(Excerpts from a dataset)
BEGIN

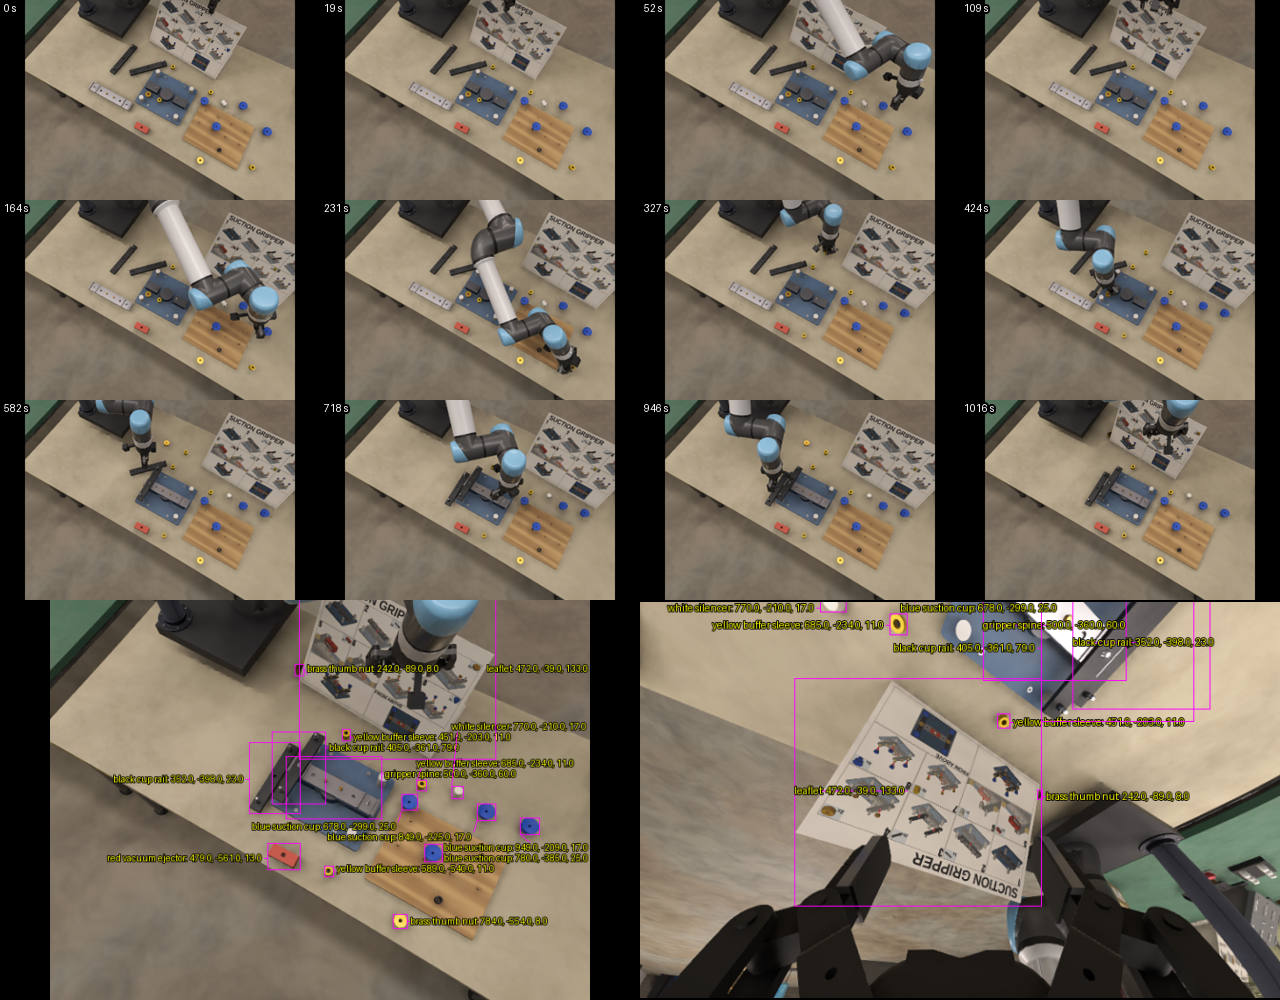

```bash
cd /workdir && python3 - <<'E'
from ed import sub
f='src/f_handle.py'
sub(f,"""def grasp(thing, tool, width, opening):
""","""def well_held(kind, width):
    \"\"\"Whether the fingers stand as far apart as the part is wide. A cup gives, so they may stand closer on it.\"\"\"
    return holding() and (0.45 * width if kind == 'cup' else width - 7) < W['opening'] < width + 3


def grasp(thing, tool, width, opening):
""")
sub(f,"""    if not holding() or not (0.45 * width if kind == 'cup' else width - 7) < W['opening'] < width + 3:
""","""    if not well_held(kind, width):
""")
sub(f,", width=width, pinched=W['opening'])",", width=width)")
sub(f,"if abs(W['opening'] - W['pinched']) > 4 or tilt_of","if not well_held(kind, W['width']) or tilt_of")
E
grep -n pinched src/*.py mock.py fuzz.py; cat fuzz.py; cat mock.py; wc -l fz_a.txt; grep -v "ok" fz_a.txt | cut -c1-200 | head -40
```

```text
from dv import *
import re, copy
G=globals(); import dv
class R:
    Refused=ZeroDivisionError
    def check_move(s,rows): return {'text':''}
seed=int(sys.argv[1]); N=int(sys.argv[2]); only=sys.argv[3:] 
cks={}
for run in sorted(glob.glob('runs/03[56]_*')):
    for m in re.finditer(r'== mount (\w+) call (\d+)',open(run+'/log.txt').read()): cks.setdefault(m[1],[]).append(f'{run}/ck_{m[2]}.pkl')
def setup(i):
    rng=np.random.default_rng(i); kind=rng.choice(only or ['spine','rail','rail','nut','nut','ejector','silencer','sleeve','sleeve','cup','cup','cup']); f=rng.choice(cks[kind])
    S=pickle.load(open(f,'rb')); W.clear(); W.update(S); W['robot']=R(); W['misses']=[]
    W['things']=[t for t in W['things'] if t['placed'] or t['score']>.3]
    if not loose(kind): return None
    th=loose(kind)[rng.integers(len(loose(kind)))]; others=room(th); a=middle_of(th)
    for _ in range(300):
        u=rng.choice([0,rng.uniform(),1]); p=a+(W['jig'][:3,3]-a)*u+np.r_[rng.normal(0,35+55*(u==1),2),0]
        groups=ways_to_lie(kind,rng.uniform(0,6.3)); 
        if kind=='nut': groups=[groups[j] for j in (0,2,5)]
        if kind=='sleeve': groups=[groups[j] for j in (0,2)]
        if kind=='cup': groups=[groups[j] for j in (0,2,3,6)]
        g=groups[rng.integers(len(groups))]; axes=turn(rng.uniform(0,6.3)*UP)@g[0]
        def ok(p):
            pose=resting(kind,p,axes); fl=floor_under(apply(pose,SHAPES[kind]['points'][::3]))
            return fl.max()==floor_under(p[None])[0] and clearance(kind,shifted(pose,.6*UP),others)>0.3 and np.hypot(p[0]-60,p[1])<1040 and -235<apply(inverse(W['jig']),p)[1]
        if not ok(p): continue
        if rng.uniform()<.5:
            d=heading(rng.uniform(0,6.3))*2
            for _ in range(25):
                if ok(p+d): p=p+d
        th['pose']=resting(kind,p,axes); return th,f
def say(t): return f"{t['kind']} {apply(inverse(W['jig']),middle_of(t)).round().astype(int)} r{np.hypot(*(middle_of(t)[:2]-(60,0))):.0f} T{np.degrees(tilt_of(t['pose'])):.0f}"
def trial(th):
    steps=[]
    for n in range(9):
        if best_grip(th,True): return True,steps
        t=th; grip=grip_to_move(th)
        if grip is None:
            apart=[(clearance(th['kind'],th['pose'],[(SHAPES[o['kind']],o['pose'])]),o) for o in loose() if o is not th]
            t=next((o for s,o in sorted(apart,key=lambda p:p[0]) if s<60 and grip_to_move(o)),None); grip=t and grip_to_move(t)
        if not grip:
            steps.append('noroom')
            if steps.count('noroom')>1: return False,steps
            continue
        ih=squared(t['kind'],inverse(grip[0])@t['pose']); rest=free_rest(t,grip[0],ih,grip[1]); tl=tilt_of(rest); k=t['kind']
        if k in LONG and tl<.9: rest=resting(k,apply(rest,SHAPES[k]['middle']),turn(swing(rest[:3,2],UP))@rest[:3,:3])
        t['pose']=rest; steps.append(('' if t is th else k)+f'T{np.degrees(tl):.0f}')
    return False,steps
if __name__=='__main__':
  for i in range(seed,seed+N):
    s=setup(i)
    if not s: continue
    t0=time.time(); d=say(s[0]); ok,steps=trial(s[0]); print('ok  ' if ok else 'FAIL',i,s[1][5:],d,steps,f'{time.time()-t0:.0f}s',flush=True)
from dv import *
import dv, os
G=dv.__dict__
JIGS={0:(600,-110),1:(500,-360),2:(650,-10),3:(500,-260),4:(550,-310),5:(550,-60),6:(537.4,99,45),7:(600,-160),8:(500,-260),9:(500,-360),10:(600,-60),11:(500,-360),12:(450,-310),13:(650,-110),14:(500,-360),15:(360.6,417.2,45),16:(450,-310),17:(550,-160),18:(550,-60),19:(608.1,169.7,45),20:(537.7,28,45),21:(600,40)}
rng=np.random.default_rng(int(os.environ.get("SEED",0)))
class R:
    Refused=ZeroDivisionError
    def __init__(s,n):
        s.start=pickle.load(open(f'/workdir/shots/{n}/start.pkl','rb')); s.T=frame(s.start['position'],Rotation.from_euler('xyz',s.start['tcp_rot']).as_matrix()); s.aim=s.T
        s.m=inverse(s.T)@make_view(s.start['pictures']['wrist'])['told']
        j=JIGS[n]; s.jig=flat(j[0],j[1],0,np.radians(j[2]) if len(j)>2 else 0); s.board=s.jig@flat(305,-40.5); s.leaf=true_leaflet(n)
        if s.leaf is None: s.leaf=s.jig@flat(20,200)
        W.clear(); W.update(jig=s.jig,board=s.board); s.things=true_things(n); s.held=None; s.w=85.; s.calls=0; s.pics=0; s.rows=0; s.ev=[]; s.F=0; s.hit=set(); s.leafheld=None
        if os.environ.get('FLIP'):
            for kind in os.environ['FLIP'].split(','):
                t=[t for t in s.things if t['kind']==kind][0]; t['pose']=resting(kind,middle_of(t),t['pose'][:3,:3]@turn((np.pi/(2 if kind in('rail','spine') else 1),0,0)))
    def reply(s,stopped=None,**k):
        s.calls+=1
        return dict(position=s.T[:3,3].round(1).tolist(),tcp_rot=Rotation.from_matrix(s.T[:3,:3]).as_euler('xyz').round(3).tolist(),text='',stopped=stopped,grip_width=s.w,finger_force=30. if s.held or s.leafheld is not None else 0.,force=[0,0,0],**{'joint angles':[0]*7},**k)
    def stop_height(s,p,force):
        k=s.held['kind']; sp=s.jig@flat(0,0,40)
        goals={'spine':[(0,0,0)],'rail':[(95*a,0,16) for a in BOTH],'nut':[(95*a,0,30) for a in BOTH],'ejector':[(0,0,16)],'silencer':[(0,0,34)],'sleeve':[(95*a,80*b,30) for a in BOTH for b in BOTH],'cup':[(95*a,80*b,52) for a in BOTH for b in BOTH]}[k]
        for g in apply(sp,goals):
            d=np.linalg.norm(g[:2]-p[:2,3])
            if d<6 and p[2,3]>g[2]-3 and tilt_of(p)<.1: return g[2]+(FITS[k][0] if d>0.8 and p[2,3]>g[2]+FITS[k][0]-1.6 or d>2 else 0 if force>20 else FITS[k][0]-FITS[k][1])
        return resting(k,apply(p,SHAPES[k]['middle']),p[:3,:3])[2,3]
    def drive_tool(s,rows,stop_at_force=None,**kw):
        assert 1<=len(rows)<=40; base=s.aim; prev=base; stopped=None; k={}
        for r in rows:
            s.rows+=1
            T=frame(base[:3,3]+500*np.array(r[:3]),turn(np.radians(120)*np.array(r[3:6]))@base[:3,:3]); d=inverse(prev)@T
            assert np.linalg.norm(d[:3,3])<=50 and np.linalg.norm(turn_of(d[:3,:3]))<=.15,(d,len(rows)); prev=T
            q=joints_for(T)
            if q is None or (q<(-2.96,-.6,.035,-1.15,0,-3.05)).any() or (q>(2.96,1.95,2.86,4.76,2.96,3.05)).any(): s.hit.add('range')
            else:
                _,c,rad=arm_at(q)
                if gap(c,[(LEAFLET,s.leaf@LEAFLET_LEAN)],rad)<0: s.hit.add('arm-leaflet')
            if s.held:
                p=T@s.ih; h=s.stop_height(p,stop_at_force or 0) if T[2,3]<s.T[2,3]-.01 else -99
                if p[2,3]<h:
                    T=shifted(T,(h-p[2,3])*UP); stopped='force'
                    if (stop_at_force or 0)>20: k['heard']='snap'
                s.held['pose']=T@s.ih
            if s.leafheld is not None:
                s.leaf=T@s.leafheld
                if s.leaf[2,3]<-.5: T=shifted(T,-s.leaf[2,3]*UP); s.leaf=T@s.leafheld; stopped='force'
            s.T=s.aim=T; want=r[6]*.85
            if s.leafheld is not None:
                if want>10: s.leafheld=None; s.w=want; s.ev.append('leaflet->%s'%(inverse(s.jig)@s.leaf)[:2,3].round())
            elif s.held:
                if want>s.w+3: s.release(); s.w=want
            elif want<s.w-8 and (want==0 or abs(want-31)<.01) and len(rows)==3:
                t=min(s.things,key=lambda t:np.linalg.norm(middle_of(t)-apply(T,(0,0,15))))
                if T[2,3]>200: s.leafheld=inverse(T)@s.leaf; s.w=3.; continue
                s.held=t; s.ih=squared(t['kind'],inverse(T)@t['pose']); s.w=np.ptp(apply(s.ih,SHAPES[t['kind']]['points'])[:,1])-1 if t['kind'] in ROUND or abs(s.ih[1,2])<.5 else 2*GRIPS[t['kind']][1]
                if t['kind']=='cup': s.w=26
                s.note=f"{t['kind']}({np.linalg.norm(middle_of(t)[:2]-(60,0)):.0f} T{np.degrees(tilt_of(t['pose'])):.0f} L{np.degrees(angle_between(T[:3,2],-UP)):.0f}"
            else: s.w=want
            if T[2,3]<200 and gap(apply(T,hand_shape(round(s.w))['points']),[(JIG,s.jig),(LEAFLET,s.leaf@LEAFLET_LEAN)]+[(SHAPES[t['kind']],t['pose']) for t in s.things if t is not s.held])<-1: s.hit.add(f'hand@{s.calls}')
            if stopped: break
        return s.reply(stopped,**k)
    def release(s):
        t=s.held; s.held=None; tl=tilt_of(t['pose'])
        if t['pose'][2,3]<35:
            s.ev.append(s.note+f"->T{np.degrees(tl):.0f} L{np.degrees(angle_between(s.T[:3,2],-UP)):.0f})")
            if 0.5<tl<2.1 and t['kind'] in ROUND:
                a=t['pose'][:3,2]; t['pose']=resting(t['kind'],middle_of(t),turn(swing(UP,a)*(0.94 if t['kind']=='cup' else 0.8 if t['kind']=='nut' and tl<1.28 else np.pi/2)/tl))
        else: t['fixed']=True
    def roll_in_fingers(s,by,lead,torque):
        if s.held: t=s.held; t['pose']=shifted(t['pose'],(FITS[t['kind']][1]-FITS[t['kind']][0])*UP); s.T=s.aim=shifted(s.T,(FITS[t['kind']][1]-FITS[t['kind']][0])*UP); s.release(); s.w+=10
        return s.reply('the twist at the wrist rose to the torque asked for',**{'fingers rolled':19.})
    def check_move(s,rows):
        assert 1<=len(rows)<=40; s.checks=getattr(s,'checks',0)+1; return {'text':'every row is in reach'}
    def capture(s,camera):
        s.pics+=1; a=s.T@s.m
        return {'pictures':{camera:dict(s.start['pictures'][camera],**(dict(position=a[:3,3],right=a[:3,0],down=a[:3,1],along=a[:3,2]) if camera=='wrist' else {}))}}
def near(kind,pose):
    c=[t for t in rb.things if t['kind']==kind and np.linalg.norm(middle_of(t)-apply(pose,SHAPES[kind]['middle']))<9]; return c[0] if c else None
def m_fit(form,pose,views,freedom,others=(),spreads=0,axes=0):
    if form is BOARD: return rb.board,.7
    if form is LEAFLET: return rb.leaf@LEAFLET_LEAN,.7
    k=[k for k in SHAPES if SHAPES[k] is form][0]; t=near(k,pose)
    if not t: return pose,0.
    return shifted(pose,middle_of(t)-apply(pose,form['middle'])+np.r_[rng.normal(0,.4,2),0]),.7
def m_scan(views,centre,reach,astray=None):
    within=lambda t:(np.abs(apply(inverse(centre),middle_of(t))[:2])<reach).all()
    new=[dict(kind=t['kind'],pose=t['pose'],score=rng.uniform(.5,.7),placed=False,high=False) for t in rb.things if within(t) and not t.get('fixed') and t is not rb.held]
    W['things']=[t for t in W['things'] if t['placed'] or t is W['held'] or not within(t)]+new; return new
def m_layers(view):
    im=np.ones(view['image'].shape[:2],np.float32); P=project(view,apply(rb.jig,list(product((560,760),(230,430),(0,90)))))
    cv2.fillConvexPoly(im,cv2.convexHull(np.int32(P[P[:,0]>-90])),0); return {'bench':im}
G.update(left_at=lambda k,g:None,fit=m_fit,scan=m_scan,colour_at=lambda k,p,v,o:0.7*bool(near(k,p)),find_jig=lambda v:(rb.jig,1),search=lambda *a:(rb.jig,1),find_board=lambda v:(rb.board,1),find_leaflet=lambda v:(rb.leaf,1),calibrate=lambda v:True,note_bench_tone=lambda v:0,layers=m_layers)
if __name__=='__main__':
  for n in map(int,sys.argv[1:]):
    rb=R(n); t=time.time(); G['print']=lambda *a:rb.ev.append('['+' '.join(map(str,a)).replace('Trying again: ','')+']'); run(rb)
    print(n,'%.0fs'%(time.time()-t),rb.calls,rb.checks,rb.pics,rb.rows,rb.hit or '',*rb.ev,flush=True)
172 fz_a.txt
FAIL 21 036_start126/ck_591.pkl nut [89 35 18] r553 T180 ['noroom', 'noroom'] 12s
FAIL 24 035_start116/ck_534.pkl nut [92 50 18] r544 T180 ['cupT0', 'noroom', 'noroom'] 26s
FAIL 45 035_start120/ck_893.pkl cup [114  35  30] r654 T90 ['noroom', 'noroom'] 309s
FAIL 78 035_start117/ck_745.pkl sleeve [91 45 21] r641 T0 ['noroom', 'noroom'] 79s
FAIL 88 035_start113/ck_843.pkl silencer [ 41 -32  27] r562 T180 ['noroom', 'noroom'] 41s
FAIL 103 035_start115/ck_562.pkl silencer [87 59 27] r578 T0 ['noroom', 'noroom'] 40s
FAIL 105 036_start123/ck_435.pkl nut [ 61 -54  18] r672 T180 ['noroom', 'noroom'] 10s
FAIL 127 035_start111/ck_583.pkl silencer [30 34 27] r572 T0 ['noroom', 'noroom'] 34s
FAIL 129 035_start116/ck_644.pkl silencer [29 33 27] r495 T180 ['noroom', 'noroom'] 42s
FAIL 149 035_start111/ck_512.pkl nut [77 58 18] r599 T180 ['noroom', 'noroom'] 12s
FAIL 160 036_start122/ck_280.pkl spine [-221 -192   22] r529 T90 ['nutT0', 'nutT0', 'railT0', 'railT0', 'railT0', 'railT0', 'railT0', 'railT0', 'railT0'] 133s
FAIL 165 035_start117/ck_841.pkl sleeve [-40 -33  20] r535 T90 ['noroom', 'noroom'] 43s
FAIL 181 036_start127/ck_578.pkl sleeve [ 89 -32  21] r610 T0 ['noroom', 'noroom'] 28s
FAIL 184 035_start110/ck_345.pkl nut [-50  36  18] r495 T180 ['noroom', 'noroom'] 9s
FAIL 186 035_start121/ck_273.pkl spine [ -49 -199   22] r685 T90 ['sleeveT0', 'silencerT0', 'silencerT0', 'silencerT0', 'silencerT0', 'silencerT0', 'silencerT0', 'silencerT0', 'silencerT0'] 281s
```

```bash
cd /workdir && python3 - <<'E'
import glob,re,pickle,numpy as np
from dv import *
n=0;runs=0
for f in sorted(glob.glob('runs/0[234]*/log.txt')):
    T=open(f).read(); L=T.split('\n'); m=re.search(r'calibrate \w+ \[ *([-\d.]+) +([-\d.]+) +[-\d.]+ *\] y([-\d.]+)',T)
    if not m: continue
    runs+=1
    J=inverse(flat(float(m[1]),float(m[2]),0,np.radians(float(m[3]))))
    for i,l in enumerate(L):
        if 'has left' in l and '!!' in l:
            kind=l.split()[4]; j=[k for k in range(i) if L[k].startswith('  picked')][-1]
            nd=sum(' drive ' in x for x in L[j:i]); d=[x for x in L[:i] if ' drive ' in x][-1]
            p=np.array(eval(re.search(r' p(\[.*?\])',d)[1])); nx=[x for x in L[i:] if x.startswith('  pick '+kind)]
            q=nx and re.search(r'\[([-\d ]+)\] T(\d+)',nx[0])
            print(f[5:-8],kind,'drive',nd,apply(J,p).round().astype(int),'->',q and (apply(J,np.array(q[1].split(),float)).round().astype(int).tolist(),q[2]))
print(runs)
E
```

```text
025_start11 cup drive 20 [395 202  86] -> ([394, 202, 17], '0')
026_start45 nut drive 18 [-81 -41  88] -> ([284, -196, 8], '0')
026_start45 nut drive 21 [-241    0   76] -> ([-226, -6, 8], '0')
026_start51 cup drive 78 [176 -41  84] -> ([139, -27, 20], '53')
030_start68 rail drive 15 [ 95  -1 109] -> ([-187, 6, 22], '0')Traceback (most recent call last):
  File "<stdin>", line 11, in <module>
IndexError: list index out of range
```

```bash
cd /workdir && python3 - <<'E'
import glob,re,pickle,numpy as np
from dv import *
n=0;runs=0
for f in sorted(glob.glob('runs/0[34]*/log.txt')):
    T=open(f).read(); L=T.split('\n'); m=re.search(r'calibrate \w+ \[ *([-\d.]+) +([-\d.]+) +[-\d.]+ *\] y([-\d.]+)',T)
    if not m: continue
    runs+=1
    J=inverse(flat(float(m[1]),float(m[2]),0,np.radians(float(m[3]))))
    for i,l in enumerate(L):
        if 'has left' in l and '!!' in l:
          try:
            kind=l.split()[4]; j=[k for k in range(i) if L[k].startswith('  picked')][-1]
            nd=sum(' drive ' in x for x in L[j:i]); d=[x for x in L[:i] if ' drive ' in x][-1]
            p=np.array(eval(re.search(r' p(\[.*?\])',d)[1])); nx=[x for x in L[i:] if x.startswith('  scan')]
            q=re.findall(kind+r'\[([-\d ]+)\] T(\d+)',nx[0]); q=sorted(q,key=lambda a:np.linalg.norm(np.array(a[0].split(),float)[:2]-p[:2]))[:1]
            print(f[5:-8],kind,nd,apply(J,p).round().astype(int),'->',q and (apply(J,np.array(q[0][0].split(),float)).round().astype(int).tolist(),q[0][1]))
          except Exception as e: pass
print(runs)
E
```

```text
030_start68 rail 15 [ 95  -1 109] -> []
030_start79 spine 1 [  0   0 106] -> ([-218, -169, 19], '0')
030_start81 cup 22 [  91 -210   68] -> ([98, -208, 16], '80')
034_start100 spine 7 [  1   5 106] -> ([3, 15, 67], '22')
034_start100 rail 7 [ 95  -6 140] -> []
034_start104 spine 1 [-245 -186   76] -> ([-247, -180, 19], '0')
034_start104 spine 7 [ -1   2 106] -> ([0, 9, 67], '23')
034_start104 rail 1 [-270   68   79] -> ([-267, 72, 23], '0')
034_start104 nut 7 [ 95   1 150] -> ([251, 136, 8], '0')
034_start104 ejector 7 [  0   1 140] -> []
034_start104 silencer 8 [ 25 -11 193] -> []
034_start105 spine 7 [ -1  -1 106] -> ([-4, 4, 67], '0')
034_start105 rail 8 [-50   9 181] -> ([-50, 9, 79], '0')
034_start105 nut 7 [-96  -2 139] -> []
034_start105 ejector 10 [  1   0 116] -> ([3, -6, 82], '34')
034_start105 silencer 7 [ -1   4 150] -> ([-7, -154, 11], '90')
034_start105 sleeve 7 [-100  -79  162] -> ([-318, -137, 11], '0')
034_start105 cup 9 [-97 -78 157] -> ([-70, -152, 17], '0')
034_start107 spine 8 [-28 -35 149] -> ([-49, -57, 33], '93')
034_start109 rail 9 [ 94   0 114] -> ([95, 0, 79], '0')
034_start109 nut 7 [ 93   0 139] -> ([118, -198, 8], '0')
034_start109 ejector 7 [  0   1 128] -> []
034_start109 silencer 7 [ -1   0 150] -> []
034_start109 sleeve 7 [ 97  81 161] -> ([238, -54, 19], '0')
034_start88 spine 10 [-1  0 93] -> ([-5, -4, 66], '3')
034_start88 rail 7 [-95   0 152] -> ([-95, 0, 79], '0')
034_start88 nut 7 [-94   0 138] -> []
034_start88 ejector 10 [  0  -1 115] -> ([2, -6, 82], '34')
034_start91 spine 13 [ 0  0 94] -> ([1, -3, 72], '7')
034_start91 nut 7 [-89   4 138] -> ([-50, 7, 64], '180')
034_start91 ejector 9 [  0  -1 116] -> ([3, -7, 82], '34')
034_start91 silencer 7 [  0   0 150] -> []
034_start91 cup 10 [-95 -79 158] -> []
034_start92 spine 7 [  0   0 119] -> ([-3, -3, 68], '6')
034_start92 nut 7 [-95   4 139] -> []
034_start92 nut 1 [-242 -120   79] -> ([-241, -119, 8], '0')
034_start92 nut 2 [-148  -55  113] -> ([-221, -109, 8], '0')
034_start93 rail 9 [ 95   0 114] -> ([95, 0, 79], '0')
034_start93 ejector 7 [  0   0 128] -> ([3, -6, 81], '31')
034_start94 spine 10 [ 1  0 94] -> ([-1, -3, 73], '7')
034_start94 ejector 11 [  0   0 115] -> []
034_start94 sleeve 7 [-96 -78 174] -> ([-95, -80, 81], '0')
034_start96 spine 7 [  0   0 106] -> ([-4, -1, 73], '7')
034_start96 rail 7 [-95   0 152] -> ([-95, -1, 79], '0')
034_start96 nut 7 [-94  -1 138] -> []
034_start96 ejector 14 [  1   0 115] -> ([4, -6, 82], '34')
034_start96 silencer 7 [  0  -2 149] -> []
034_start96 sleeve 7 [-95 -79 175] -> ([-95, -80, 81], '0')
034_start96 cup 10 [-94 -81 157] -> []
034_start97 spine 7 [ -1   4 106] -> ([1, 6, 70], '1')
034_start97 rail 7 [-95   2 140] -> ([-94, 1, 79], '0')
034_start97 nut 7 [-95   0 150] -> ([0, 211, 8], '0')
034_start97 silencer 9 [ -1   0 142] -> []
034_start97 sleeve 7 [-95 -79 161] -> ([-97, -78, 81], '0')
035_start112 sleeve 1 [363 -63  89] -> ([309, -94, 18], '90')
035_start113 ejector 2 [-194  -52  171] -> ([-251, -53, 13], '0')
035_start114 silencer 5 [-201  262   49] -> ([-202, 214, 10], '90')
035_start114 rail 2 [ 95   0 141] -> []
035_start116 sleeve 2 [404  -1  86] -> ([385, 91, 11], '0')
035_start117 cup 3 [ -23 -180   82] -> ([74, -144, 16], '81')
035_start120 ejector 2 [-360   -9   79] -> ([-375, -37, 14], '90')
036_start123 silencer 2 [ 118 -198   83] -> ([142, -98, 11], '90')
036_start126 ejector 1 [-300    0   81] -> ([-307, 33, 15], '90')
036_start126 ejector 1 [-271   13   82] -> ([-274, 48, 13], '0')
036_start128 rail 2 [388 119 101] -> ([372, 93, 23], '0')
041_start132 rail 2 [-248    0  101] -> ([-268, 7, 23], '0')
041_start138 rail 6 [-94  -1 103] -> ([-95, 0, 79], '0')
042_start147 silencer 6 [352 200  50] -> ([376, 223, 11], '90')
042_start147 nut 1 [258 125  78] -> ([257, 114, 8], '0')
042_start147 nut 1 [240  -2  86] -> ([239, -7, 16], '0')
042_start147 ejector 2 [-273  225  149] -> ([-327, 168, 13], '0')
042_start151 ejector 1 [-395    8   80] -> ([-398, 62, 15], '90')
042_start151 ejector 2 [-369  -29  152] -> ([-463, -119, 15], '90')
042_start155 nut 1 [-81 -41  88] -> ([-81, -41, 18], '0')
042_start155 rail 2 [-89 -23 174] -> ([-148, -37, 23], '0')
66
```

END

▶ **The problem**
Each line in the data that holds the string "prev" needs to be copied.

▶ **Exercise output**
        assert 1<=len(rows)<=40; base=s.aim; prev=base; stopped=None; k={}
            T=frame(base[:3,3]+500*np.array(r[:3]),turn(np.radians(120)*np.array(r[3:6]))@base[:3,:3]); d=inverse(prev)@T
            assert np.linalg.norm(d[:3,3])<=50 and np.linalg.norm(turn_of(d[:3,:3]))<=.15,(d,len(rows)); prev=T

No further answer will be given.